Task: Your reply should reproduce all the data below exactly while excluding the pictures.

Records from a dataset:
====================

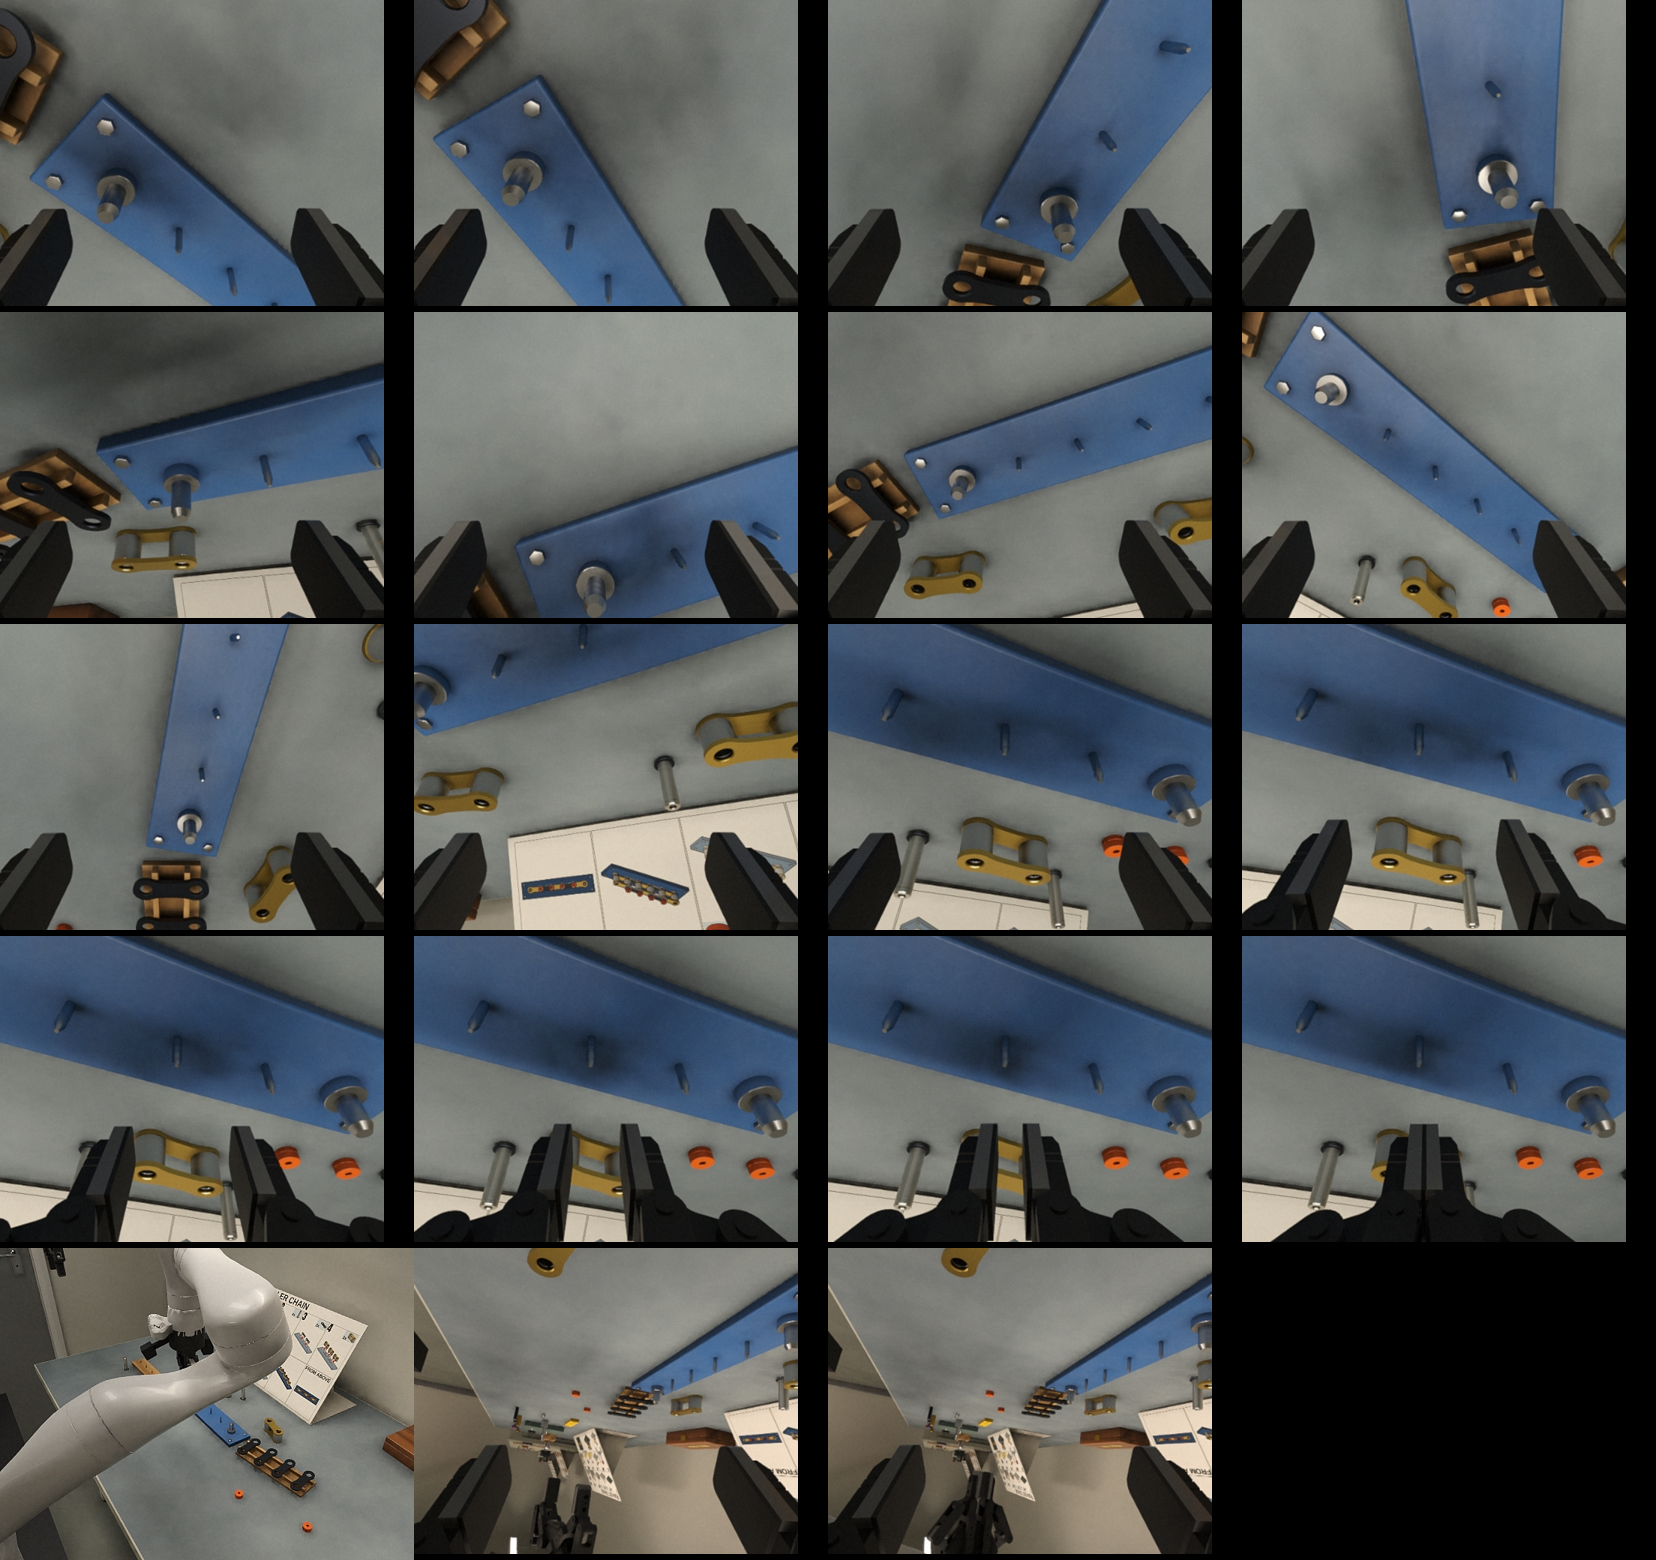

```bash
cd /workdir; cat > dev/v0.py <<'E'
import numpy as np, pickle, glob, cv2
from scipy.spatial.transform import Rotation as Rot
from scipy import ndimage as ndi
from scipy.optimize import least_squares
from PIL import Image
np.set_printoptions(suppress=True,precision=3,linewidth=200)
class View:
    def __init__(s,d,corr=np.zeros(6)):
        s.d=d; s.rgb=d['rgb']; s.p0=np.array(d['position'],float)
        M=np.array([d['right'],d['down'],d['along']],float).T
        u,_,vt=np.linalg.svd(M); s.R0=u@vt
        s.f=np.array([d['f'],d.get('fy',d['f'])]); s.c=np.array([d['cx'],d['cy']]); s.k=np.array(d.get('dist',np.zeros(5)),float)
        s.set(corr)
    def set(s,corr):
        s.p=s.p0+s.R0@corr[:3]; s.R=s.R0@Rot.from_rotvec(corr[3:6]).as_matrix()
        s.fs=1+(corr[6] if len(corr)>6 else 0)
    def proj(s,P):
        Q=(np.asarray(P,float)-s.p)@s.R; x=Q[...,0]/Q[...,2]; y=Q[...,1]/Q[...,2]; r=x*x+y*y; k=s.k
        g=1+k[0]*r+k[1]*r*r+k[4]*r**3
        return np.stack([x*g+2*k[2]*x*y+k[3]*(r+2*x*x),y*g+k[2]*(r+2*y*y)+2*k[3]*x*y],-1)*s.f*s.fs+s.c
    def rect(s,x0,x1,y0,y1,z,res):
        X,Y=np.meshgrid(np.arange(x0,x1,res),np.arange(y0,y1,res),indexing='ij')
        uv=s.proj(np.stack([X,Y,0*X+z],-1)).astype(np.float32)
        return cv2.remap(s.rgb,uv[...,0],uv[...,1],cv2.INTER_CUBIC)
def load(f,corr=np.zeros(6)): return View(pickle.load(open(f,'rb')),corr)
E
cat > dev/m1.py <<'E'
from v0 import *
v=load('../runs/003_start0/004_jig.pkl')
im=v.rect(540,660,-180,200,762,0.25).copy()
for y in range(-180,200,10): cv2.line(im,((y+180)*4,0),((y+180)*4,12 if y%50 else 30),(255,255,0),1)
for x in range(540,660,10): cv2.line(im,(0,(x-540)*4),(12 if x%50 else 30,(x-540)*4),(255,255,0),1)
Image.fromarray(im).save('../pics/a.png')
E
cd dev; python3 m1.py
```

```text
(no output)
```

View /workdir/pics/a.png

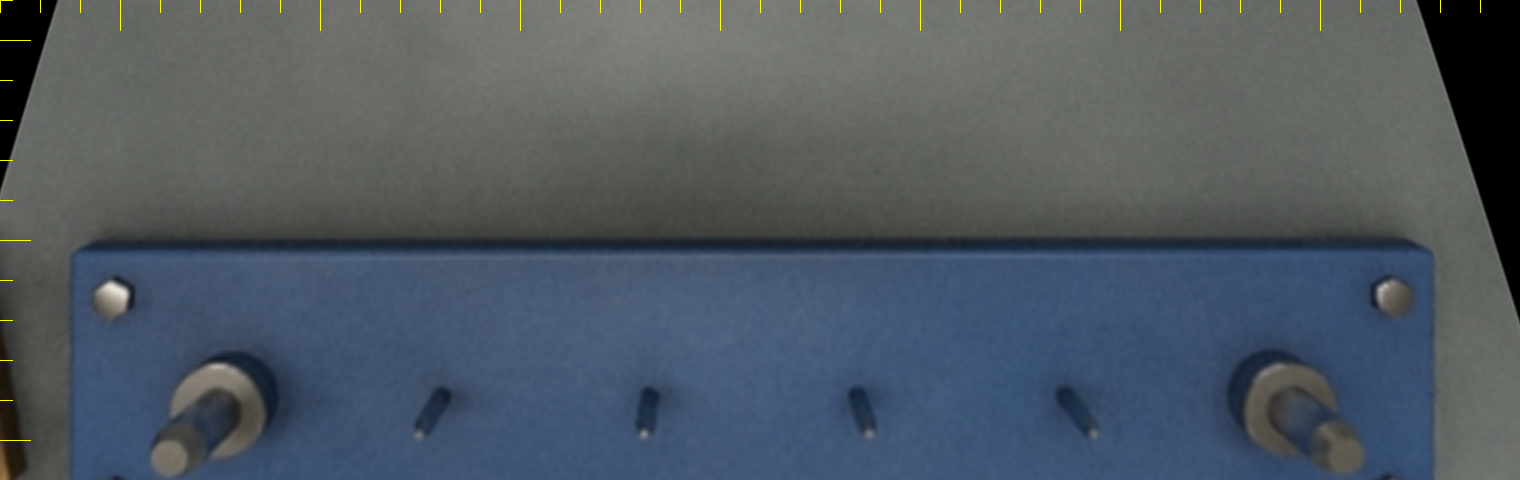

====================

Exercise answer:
```bash
cd /workdir; cat > dev/v0.py <<'E'
import numpy as np, pickle, glob, cv2
from scipy.spatial.transform import Rotation as Rot
from scipy import ndimage as ndi
from scipy.optimize import least_squares
from PIL import Image
np.set_printoptions(suppress=True,precision=3,linewidth=200)
class View:
    def __init__(s,d,corr=np.zeros(6)):
        s.d=d; s.rgb=d['rgb']; s.p0=np.array(d['position'],float)
        M=np.array([d['right'],d['down'],d['along']],float).T
        u,_,vt=np.linalg.svd(M); s.R0=u@vt
        s.f=np.array([d['f'],d.get('fy',d['f'])]); s.c=np.array([d['cx'],d['cy']]); s.k=np.array(d.get('dist',np.zeros(5)),float)
        s.set(corr)
    def set(s,corr):
        s.p=s.p0+s.R0@corr[:3]; s.R=s.R0@Rot.from_rotvec(corr[3:6]).as_matrix()
        s.fs=1+(corr[6] if len(corr)>6 else 0)
    def proj(s,P):
        Q=(np.asarray(P,float)-s.p)@s.R; x=Q[...,0]/Q[...,2]; y=Q[...,1]/Q[...,2]; r=x*x+y*y; k=s.k
        g=1+k[0]*r+k[1]*r*r+k[4]*r**3
        return np.stack([x*g+2*k[2]*x*y+k[3]*(r+2*x*x),y*g+k[2]*(r+2*y*y)+2*k[3]*x*y],-1)*s.f*s.fs+s.c
    def rect(s,x0,x1,y0,y1,z,res):
        X,Y=np.meshgrid(np.arange(x0,x1,res),np.arange(y0,y1,res),indexing='ij')
        uv=s.proj(np.stack([X,Y,0*X+z],-1)).astype(np.float32)
        return cv2.remap(s.rgb,uv[...,0],uv[...,1],cv2.INTER_CUBIC)
def load(f,corr=np.zeros(6)): return View(pickle.load(open(f,'rb')),corr)
E
cat > dev/m1.py <<'E'
from v0 import *
v=load('../runs/003_start0/004_jig.pkl')
im=v.rect(540,660,-180,200,762,0.25).copy()
for y in range(-180,200,10): cv2.line(im,((y+180)*4,0),((y+180)*4,12 if y%50 else 30),(255,255,0),1)
for x in range(540,660,10): cv2.line(im,(0,(x-540)*4),(12 if x%50 else 30,(x-540)*4),(255,255,0),1)
Image.fromarray(im).save('../pics/a.png')
E
cd dev; python3 m1.py
```

```text
(no output)
```

View /workdir/pics/a.png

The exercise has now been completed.